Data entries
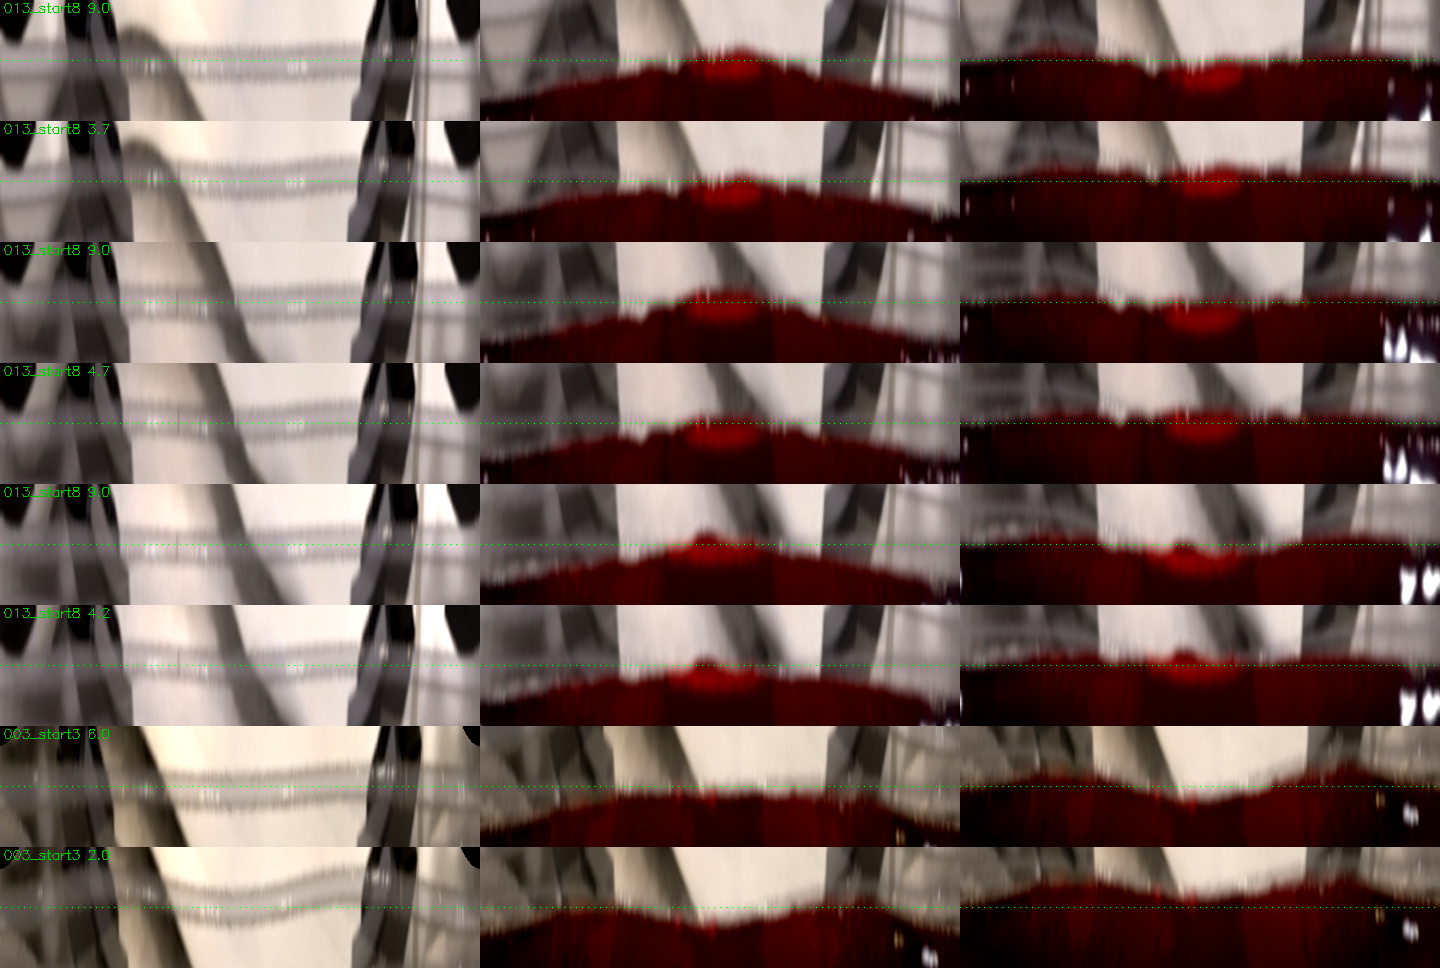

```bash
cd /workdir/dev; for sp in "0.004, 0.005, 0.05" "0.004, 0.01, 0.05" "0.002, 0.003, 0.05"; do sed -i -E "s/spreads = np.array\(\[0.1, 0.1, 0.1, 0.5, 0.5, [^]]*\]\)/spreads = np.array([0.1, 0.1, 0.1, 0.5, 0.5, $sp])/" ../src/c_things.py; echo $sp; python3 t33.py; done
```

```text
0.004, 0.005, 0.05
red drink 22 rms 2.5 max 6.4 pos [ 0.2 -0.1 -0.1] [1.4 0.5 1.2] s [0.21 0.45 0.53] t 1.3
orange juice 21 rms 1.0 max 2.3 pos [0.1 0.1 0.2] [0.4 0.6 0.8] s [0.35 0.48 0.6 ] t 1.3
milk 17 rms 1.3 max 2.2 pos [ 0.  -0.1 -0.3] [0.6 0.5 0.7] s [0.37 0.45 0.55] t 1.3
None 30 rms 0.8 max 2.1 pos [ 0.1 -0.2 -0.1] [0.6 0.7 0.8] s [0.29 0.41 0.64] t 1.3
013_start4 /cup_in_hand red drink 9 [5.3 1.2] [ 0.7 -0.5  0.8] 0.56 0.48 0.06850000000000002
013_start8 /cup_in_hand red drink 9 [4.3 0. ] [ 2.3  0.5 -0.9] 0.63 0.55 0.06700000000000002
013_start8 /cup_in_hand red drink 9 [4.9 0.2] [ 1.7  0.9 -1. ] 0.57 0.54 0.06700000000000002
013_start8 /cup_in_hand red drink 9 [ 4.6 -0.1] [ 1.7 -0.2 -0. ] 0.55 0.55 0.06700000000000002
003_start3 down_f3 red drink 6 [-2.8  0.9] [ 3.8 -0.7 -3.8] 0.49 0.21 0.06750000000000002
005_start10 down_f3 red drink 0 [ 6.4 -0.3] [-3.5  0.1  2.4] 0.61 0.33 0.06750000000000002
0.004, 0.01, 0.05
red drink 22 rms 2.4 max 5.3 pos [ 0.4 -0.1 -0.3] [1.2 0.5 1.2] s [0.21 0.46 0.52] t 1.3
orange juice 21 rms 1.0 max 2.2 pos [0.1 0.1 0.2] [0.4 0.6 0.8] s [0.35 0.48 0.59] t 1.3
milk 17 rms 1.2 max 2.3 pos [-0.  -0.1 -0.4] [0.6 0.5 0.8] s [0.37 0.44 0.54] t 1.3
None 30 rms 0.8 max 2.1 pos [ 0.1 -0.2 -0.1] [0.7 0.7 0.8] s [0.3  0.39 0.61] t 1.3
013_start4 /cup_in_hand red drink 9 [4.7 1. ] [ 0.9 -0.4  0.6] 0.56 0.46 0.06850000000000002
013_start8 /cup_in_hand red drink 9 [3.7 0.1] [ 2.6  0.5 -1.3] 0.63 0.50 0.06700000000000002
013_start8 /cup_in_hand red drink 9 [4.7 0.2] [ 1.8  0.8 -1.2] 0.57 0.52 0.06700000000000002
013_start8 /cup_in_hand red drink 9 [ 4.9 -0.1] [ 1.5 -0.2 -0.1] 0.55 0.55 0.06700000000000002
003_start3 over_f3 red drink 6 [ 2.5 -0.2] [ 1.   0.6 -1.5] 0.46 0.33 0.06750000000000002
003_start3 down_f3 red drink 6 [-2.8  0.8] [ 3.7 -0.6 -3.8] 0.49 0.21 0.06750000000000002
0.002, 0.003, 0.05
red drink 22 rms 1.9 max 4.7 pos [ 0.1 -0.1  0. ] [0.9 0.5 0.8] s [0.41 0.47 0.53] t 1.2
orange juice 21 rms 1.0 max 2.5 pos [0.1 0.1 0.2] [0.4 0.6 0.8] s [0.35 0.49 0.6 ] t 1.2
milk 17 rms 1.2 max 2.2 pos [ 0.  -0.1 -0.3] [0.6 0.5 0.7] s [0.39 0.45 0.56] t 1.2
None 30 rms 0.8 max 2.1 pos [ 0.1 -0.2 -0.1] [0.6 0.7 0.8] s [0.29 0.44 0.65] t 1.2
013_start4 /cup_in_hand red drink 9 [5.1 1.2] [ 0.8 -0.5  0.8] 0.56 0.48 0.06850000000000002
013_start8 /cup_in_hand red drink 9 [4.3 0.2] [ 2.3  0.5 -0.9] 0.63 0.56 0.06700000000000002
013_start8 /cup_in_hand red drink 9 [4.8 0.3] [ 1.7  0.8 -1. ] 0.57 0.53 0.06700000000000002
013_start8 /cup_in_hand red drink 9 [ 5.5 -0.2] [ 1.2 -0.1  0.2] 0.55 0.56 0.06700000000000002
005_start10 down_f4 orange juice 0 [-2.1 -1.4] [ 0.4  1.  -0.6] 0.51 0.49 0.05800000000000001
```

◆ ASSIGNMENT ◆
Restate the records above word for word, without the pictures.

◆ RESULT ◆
```bash
cd /workdir/dev; for sp in "0.004, 0.005, 0.05" "0.004, 0.01, 0.05" "0.002, 0.003, 0.05"; do sed -i -E "s/spreads = np.array\(\[0.1, 0.1, 0.1, 0.5, 0.5, [^]]*\]\)/spreads = np.array([0.1, 0.1, 0.1, 0.5, 0.5, $sp])/" ../src/c_things.py; echo $sp; python3 t33.py; done
```

```text
0.004, 0.005, 0.05
red drink 22 rms 2.5 max 6.4 pos [ 0.2 -0.1 -0.1] [1.4 0.5 1.2] s [0.21 0.45 0.53] t 1.3
orange juice 21 rms 1.0 max 2.3 pos [0.1 0.1 0.2] [0.4 0.6 0.8] s [0.35 0.48 0.6 ] t 1.3
milk 17 rms 1.3 max 2.2 pos [ 0.  -0.1 -0.3] [0.6 0.5 0.7] s [0.37 0.45 0.55] t 1.3
None 30 rms 0.8 max 2.1 pos [ 0.1 -0.2 -0.1] [0.6 0.7 0.8] s [0.29 0.41 0.64] t 1.3
013_start4 /cup_in_hand red drink 9 [5.3 1.2] [ 0.7 -0.5  0.8] 0.56 0.48 0.06850000000000002
013_start8 /cup_in_hand red drink 9 [4.3 0. ] [ 2.3  0.5 -0.9] 0.63 0.55 0.06700000000000002
013_start8 /cup_in_hand red drink 9 [4.9 0.2] [ 1.7  0.9 -1. ] 0.57 0.54 0.06700000000000002
013_start8 /cup_in_hand red drink 9 [ 4.6 -0.1] [ 1.7 -0.2 -0. ] 0.55 0.55 0.06700000000000002
003_start3 down_f3 red drink 6 [-2.8  0.9] [ 3.8 -0.7 -3.8] 0.49 0.21 0.06750000000000002
005_start10 down_f3 red drink 0 [ 6.4 -0.3] [-3.5  0.1  2.4] 0.61 0.33 0.06750000000000002
0.004, 0.01, 0.05
red drink 22 rms 2.4 max 5.3 pos [ 0.4 -0.1 -0.3] [1.2 0.5 1.2] s [0.21 0.46 0.52] t 1.3
orange juice 21 rms 1.0 max 2.2 pos [0.1 0.1 0.2] [0.4 0.6 0.8] s [0.35 0.48 0.59] t 1.3
milk 17 rms 1.2 max 2.3 pos [-0.  -0.1 -0.4] [0.6 0.5 0.8] s [0.37 0.44 0.54] t 1.3
None 30 rms 0.8 max 2.1 pos [ 0.1 -0.2 -0.1] [0.7 0.7 0.8] s [0.3  0.39 0.61] t 1.3
013_start4 /cup_in_hand red drink 9 [4.7 1. ] [ 0.9 -0.4  0.6] 0.56 0.46 0.06850000000000002
013_start8 /cup_in_hand red drink 9 [3.7 0.1] [ 2.6  0.5 -1.3] 0.63 0.50 0.06700000000000002
013_start8 /cup_in_hand red drink 9 [4.7 0.2] [ 1.8  0.8 -1.2] 0.57 0.52 0.06700000000000002
013_start8 /cup_in_hand red drink 9 [ 4.9 -0.1] [ 1.5 -0.2 -0.1] 0.55 0.55 0.06700000000000002
003_start3 over_f3 red drink 6 [ 2.5 -0.2] [ 1.   0.6 -1.5] 0.46 0.33 0.06750000000000002
003_start3 down_f3 red drink 6 [-2.8  0.8] [ 3.7 -0.6 -3.8] 0.49 0.21 0.06750000000000002
0.002, 0.003, 0.05
red drink 22 rms 1.9 max 4.7 pos [ 0.1 -0.1  0. ] [0.9 0.5 0.8] s [0.41 0.47 0.53] t 1.2
orange juice 21 rms 1.0 max 2.5 pos [0.1 0.1 0.2] [0.4 0.6 0.8] s [0.35 0.49 0.6 ] t 1.2
milk 17 rms 1.2 max 2.2 pos [ 0.  -0.1 -0.3] [0.6 0.5 0.7] s [0.39 0.45 0.56] t 1.2
None 30 rms 0.8 max 2.1 pos [ 0.1 -0.2 -0.1] [0.6 0.7 0.8] s [0.29 0.44 0.65] t 1.2
013_start4 /cup_in_hand red drink 9 [5.1 1.2] [ 0.8 -0.5  0.8] 0.56 0.48 0.06850000000000002
013_start8 /cup_in_hand red drink 9 [4.3 0.2] [ 2.3  0.5 -0.9] 0.63 0.56 0.06700000000000002
013_start8 /cup_in_hand red drink 9 [4.8 0.3] [ 1.7  0.8 -1. ] 0.57 0.53 0.06700000000000002
013_start8 /cup_in_hand red drink 9 [ 5.5 -0.2] [ 1.2 -0.1  0.2] 0.55 0.56 0.06700000000000002
005_start10 down_f4 orange juice 0 [-2.1 -1.4] [ 0.4  1.  -0.6] 0.51 0.49 0.05800000000000001
```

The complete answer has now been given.